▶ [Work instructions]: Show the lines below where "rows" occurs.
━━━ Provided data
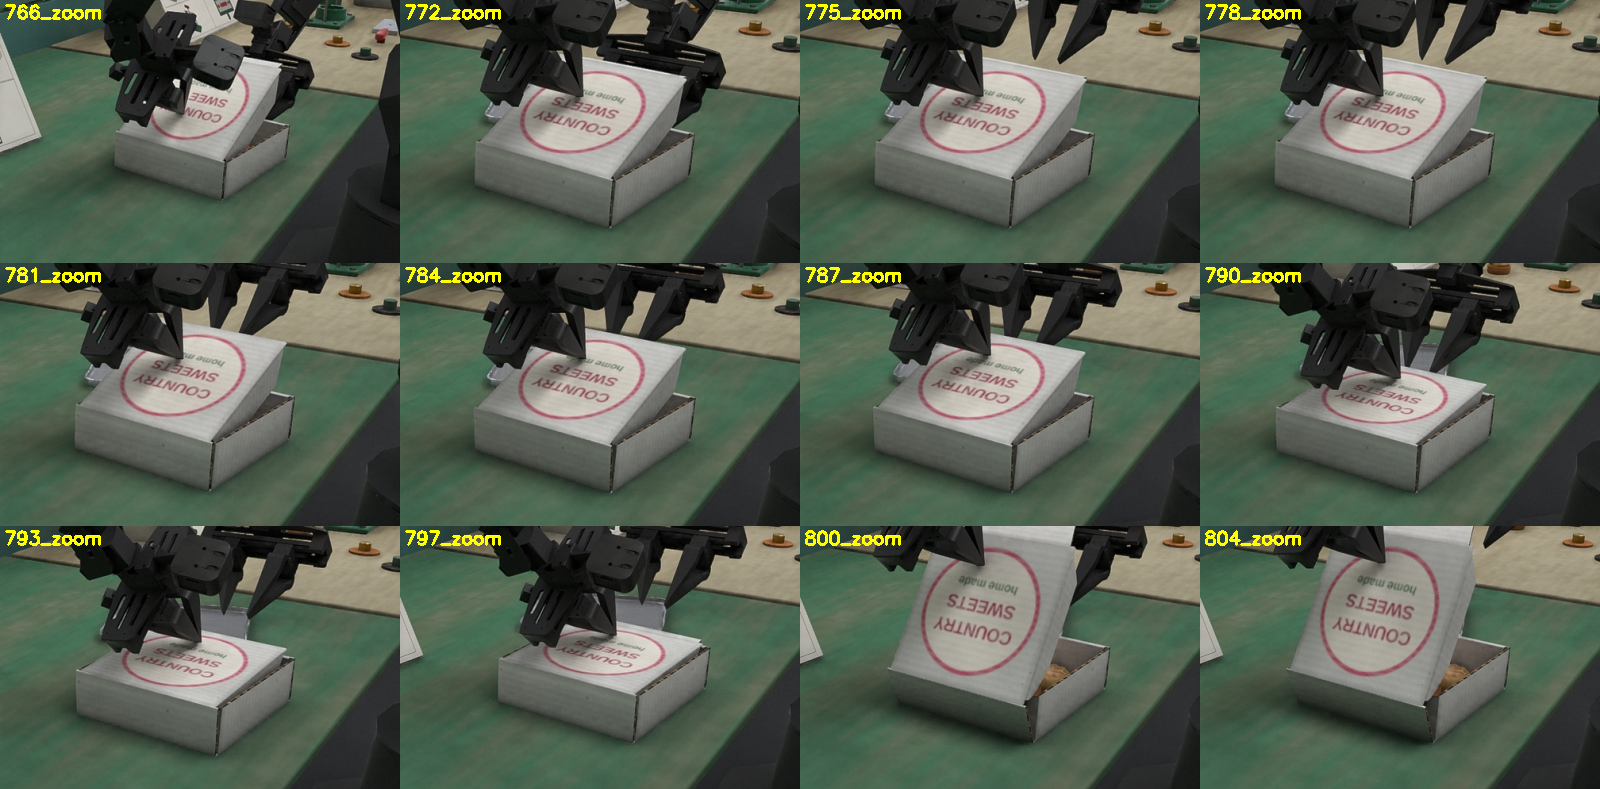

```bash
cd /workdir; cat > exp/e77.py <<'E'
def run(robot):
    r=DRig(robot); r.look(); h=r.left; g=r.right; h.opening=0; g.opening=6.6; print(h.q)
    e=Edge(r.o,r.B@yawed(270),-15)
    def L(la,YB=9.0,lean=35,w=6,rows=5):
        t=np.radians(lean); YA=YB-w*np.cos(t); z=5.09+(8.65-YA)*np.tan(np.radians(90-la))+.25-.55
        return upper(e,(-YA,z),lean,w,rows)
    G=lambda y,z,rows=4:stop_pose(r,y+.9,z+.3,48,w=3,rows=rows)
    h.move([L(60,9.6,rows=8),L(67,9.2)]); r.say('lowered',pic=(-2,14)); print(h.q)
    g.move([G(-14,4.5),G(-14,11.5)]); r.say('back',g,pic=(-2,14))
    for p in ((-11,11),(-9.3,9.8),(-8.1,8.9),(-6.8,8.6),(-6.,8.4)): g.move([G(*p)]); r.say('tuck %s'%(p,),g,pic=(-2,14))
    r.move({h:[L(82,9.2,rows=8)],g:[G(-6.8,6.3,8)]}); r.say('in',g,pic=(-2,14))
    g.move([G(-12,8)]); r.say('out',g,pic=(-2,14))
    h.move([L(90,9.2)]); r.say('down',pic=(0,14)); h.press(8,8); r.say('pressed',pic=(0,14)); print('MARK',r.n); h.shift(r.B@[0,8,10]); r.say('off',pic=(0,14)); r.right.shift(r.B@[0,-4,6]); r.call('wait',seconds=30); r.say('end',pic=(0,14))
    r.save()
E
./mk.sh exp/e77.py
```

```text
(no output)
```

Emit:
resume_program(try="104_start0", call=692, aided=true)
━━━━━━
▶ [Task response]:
    def L(la,YB=9.0,lean=35,w=6,rows=5):
        return upper(e,(-YA,z),lean,w,rows)
    G=lambda y,z,rows=4:stop_pose(r,y+.9,z+.3,48,w=3,rows=rows)
    h.move([L(60,9.6,rows=8),L(67,9.2)]); r.say('lowered',pic=(-2,14)); print(h.q)
    r.move({h:[L(82,9.2,rows=8)],g:[G(-6.8,6.3,8)]}); r.say('in',g,pic=(-2,14))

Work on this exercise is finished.